Die Rollen im Drachenkampf sind begehrt. Mindestens 30 bewerben sich auf einen Platz. Ohne einen Paten als Fürsprecher hat man keine Chance.

Olivier Crépin trägt als Homme Blanc, als weißer Mann eine Pfote des schweren Drachens. „Mit sechs wollte ich mitmachen, mit 18 durfte ich mich endlich bewerben und nun bin ich 15 Jahre dabei“, erzählt der Muskelprotz mit den masskrugdicken Oberarmen. Drei Mal die Woche trainiert Crépin, Leiter eines Supermarkts, im Fitnessstudio. Dazu kommen die Proben. Für ihn ist das Stadtfest „Identität, Heimat, die Nähe zu Freunden und der Stolz auf unsere Stadt“. Manche „weinen, wenn sie nach 25 Jahren wegen der Altersgrenze nicht mehr mitmachen dürfen.“

„Eine Truhe voller, versteckter Schätze“, nennt Stadtführerin

Catherine Stilmant Mons mit seinen versteckten Stadtvillen reicher Bürger und Ordensschwestern.

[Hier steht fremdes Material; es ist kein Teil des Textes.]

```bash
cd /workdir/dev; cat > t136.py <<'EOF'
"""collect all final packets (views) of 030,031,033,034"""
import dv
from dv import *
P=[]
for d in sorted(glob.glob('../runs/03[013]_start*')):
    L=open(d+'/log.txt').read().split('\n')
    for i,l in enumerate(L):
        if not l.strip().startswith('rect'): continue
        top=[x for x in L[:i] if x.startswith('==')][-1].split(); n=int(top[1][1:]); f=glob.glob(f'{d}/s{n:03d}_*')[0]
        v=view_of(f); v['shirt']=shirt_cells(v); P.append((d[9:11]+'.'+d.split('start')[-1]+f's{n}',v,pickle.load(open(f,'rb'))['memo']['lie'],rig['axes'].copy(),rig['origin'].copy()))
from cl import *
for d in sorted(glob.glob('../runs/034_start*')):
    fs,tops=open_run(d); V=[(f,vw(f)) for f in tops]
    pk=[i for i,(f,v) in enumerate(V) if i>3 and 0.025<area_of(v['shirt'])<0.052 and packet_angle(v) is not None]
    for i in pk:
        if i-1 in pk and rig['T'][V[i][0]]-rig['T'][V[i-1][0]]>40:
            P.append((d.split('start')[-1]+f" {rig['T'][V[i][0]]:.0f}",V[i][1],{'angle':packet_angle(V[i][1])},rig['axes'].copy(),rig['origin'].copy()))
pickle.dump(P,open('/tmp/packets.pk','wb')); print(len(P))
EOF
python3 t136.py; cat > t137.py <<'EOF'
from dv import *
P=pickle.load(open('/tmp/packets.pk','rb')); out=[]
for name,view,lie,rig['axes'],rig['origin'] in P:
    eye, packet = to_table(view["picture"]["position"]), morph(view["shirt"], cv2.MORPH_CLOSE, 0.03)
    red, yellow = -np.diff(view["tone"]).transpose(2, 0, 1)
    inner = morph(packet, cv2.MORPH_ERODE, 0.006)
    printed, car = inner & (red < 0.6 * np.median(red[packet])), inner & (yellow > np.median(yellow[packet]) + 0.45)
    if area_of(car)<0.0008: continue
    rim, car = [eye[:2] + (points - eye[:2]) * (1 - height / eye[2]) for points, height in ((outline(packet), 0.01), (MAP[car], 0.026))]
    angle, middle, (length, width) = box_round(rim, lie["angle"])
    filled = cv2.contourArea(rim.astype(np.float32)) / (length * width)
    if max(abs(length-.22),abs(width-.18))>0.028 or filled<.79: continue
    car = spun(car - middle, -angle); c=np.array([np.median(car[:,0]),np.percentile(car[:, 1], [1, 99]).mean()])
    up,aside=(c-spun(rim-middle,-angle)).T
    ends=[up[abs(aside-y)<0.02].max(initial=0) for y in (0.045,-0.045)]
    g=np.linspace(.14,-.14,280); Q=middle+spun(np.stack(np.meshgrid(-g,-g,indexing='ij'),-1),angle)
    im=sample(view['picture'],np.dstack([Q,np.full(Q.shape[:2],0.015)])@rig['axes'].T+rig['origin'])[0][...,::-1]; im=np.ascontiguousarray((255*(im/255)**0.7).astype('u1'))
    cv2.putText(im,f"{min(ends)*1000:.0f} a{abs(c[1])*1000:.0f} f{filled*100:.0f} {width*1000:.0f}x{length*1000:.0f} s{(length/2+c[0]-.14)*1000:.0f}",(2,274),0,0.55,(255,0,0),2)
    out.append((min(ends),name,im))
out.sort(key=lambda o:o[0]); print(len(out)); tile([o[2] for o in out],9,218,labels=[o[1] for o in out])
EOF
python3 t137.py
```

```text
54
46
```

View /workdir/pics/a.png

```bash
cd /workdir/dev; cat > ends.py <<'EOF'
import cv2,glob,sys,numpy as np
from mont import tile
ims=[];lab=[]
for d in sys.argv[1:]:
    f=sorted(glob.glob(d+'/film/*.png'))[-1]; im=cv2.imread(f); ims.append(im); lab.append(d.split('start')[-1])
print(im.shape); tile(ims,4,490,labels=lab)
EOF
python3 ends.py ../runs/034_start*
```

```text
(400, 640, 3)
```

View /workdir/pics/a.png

Rund um die Grande Place, den Marktplatz mit seinem gotischen Rathaus und den verzierten Fassaden aus fünf Jahrhunderten sind zahlreiche historische Häuser erhalten geblieben – jedes genau fünf Meter breit. 

 

Bis ins 18. Jahrhundert bemass sich die Steuer für die Besitzer nach der Breite des Gebäudes. So türmte man Stockwerk um Stockwerk auf schmale Fundamente. Innen führen schulterenge Holztreppen steil nach oben. Große Menschen müssen den Kopf einziehen, um sich nicht an den niedrigen Decken mit den dunklen Holzbalken zu stoßen. Draußen gehen sie dann wieder erhobenen Hauptes, die stolzen Montois.